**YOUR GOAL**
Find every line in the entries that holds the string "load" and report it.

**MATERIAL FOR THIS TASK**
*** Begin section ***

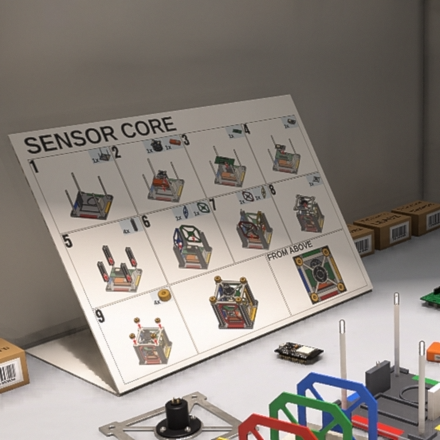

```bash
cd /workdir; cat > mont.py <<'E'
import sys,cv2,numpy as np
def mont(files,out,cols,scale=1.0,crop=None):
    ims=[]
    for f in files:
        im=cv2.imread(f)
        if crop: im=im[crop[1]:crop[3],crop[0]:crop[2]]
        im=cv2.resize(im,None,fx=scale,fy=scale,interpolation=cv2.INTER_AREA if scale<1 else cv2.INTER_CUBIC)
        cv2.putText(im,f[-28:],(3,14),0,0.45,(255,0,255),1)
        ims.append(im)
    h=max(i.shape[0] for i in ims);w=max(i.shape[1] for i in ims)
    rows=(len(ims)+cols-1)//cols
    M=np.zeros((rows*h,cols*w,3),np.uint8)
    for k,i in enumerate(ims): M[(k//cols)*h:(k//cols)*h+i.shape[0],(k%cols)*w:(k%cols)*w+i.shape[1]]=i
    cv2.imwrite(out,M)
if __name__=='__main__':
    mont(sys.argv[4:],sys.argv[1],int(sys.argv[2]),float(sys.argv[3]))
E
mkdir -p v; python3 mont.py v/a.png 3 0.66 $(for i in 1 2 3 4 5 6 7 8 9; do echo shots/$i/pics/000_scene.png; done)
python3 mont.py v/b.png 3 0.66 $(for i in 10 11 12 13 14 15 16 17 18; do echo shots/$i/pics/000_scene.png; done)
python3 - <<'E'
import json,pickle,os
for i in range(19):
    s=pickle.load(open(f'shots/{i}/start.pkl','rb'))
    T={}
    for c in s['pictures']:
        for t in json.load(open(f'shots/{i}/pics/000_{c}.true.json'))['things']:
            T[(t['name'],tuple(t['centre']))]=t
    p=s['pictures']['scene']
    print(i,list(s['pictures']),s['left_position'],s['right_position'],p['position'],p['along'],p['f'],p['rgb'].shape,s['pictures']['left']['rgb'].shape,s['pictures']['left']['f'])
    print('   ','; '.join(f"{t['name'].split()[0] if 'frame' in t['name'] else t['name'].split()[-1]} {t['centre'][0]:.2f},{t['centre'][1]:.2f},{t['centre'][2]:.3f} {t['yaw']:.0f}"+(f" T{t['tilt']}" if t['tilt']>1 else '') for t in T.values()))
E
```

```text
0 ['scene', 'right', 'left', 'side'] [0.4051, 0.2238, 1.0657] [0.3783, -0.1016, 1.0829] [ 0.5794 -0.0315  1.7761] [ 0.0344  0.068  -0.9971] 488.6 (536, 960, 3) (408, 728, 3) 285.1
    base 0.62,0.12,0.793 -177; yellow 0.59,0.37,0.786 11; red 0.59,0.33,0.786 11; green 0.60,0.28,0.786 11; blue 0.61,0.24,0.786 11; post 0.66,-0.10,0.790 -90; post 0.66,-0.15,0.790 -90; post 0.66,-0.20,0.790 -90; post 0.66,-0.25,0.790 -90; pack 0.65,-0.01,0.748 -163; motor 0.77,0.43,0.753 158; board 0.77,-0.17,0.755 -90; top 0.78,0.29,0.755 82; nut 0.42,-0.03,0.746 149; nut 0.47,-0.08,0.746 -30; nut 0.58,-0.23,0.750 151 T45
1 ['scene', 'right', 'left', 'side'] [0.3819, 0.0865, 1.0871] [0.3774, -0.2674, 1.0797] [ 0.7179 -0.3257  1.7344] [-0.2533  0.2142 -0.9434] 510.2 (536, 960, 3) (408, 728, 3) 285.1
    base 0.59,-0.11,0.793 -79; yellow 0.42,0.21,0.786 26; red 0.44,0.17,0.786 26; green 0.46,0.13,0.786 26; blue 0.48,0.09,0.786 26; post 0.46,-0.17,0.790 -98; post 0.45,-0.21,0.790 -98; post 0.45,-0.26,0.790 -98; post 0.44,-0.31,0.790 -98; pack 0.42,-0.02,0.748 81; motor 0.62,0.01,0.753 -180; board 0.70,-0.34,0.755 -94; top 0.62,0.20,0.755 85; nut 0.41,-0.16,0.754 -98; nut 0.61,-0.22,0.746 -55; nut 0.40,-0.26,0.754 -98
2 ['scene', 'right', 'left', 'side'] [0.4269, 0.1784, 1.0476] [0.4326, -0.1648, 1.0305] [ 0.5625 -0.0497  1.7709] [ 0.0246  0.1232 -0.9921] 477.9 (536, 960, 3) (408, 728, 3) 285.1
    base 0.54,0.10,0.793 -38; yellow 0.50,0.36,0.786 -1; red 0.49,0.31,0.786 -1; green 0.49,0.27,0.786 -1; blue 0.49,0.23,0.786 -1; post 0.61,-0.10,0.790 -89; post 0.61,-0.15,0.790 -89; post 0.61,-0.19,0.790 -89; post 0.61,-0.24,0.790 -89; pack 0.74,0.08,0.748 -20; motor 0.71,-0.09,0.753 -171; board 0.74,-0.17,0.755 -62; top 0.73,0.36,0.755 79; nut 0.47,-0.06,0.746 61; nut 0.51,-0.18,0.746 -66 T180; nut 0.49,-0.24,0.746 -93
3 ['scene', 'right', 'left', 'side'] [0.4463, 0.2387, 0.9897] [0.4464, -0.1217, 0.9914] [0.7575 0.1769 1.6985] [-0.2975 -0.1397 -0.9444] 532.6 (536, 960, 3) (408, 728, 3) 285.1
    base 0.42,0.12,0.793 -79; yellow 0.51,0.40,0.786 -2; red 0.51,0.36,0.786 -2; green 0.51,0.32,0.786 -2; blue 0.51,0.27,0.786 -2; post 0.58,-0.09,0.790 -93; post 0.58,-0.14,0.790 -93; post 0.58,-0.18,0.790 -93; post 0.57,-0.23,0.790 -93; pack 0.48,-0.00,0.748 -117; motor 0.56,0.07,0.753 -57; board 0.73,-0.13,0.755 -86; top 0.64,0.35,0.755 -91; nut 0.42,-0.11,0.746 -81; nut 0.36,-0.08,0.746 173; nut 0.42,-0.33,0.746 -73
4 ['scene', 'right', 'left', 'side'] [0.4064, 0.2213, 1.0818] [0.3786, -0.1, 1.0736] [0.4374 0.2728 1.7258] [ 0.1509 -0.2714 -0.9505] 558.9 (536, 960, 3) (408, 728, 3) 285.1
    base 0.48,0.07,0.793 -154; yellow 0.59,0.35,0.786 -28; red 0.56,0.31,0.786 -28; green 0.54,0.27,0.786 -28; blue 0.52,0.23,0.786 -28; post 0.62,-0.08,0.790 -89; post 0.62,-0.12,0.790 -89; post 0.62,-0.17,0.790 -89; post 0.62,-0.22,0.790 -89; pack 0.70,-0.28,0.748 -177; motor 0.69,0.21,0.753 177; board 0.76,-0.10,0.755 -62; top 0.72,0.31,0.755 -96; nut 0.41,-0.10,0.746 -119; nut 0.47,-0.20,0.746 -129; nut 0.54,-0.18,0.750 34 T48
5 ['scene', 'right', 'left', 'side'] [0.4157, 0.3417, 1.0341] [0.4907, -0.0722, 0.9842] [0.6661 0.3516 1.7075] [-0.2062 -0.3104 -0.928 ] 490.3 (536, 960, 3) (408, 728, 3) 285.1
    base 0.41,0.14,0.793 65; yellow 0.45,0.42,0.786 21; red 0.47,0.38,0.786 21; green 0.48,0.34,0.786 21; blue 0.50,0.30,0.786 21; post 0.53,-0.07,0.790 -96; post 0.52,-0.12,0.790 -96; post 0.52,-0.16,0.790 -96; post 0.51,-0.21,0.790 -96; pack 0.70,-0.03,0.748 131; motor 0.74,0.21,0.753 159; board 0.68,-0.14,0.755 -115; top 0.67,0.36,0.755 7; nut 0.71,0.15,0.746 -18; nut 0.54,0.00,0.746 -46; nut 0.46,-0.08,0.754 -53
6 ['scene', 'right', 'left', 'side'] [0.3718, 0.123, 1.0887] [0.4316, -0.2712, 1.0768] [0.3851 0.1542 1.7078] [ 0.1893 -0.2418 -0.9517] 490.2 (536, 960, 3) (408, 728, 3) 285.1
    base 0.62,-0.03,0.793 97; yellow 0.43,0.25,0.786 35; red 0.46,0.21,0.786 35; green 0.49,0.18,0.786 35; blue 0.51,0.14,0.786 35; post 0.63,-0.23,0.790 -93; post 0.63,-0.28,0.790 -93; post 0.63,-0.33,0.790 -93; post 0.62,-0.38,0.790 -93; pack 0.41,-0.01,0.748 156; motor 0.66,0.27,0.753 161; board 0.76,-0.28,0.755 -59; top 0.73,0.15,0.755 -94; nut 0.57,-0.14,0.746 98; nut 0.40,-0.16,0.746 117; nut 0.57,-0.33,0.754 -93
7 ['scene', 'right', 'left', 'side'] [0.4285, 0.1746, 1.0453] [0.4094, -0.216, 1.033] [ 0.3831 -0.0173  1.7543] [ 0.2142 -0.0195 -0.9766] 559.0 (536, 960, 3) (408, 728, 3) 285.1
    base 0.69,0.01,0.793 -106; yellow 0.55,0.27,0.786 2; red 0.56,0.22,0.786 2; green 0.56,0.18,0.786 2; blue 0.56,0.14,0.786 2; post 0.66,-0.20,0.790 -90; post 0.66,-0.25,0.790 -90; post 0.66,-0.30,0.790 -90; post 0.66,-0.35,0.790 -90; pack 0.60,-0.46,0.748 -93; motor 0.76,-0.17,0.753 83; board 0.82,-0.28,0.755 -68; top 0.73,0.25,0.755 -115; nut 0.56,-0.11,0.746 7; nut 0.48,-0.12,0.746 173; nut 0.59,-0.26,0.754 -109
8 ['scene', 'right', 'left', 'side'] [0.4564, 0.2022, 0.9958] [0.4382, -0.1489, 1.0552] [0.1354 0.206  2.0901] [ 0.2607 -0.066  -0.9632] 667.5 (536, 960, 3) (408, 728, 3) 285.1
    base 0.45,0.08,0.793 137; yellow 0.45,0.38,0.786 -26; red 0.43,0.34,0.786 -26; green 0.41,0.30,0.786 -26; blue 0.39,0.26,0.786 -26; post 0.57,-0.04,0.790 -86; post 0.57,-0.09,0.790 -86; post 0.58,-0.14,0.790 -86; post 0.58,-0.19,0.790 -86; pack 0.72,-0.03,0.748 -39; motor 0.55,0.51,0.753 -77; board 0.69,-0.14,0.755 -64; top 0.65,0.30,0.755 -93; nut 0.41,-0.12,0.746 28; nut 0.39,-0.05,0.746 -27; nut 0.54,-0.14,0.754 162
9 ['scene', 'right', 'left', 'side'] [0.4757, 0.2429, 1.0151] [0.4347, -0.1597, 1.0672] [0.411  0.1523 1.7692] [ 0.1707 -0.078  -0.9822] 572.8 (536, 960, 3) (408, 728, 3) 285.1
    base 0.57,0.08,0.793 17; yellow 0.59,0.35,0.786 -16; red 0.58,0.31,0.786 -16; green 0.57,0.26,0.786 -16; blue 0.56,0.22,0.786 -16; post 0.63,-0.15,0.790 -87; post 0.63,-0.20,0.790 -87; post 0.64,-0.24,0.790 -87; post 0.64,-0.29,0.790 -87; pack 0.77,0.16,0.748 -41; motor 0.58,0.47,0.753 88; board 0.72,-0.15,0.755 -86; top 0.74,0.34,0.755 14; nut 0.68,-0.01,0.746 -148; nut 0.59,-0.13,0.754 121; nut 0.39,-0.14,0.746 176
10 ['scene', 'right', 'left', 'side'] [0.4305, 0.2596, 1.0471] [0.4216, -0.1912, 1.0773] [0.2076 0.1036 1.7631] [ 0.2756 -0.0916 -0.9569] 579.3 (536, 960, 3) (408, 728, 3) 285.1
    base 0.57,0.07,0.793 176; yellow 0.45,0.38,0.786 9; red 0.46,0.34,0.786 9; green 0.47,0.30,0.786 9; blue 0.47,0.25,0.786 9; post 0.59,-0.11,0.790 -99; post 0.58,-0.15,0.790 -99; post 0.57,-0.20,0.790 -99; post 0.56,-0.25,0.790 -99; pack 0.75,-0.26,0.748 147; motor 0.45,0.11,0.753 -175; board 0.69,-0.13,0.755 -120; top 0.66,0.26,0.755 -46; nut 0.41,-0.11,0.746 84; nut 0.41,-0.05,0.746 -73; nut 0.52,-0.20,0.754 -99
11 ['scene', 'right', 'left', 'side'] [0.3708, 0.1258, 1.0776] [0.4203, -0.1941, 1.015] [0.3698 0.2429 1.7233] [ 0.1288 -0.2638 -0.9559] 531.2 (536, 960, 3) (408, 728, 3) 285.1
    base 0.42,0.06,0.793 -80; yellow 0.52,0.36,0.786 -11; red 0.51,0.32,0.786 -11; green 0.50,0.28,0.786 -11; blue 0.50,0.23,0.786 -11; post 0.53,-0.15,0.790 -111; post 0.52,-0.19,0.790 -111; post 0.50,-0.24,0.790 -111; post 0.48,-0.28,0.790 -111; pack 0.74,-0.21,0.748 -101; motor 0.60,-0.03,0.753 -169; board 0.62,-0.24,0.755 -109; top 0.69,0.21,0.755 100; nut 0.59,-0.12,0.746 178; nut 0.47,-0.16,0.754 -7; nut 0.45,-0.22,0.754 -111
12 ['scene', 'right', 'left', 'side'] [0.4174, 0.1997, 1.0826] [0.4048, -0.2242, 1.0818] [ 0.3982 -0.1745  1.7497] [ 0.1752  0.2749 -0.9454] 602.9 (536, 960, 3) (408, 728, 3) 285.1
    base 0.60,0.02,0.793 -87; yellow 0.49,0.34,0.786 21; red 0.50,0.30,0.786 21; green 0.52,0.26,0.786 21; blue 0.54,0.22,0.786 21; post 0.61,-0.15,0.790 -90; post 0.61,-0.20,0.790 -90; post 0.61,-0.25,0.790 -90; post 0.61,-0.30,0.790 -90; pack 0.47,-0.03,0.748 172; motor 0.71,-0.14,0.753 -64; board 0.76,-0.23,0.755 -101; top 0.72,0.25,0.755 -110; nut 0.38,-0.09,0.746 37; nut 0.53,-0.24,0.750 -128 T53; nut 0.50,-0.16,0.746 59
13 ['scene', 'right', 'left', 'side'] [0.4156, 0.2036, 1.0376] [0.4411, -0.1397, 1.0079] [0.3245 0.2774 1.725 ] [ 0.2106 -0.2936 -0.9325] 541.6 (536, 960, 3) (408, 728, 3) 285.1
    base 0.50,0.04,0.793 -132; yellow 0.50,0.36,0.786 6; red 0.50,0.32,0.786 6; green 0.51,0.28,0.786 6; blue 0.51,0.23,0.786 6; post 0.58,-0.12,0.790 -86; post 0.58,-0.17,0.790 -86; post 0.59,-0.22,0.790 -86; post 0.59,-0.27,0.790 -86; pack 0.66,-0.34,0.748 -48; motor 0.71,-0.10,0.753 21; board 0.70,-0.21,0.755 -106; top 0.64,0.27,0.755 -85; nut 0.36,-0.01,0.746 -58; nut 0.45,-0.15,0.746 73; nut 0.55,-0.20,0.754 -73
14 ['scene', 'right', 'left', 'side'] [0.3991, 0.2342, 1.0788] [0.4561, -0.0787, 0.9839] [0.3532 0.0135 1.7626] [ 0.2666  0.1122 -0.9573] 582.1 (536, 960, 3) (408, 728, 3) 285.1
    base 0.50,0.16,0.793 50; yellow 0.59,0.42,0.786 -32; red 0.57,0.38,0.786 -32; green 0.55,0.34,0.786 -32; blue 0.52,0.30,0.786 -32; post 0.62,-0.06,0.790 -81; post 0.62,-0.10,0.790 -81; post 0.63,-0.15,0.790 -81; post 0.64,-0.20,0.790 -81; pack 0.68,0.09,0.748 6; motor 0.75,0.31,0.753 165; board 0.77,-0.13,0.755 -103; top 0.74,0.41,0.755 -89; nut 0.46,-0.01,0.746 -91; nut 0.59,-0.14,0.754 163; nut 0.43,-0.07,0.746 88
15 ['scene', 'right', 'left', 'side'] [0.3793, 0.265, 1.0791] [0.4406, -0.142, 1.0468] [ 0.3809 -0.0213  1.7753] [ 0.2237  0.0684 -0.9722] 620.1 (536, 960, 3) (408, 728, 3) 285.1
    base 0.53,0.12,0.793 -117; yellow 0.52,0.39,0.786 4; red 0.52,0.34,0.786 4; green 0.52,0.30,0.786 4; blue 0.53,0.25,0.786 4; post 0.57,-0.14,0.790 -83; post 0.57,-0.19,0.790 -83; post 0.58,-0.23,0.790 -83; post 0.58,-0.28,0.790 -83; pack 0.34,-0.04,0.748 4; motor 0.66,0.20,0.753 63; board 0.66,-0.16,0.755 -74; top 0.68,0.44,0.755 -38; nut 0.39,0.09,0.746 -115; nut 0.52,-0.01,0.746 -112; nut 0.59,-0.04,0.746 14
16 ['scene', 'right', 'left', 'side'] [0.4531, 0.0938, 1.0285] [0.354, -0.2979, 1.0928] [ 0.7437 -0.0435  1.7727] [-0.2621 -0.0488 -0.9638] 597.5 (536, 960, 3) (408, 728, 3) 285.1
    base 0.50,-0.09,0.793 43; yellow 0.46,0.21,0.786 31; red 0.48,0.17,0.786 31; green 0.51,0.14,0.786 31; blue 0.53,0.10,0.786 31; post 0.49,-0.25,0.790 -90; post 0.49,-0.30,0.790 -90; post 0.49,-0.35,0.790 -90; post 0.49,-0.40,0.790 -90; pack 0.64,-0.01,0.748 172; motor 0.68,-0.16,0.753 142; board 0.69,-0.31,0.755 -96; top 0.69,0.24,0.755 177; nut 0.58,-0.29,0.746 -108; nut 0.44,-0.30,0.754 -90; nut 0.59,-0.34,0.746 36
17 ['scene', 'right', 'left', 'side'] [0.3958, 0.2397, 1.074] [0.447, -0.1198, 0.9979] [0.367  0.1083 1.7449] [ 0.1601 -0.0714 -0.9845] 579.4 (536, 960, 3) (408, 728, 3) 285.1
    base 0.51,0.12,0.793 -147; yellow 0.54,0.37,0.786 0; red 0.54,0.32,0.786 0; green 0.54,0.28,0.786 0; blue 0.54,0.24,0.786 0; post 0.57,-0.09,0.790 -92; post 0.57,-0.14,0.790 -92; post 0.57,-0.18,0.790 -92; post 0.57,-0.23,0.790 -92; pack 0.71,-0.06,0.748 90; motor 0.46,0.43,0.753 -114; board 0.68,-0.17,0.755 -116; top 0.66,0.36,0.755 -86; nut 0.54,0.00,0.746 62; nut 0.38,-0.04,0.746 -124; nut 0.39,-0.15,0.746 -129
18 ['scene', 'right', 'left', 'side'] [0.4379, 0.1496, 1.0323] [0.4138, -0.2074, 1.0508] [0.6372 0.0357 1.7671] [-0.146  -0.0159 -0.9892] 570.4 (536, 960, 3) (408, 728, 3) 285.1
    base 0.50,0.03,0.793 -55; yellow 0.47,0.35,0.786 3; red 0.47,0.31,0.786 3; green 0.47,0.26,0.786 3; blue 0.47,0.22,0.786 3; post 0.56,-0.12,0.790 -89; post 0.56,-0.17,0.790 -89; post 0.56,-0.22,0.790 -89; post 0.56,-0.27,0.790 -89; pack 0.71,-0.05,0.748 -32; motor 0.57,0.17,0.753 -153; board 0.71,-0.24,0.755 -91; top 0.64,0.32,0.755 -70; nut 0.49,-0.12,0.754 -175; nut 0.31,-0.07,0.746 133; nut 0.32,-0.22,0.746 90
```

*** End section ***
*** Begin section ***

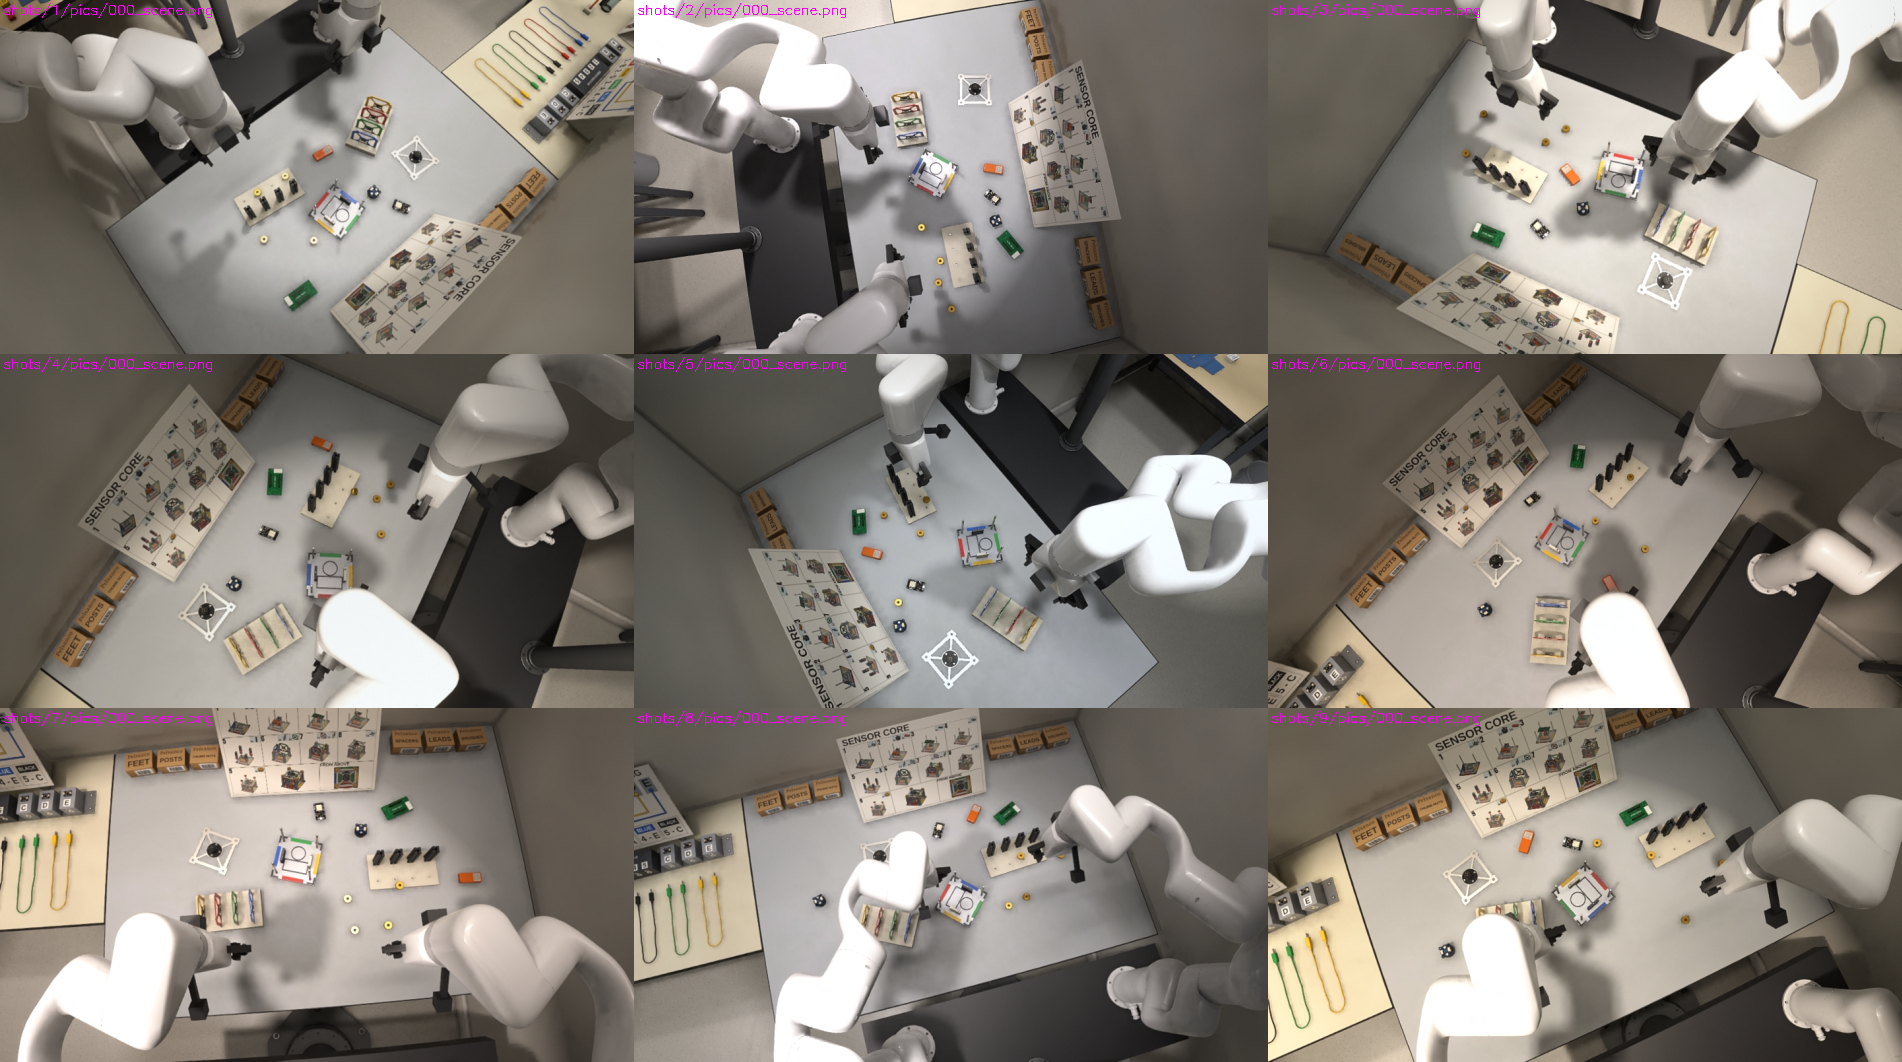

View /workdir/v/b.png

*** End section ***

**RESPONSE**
    s=pickle.load(open(f'shots/{i}/start.pkl','rb'))
        for t in json.load(open(f'shots/{i}/pics/000_{c}.true.json'))['things']:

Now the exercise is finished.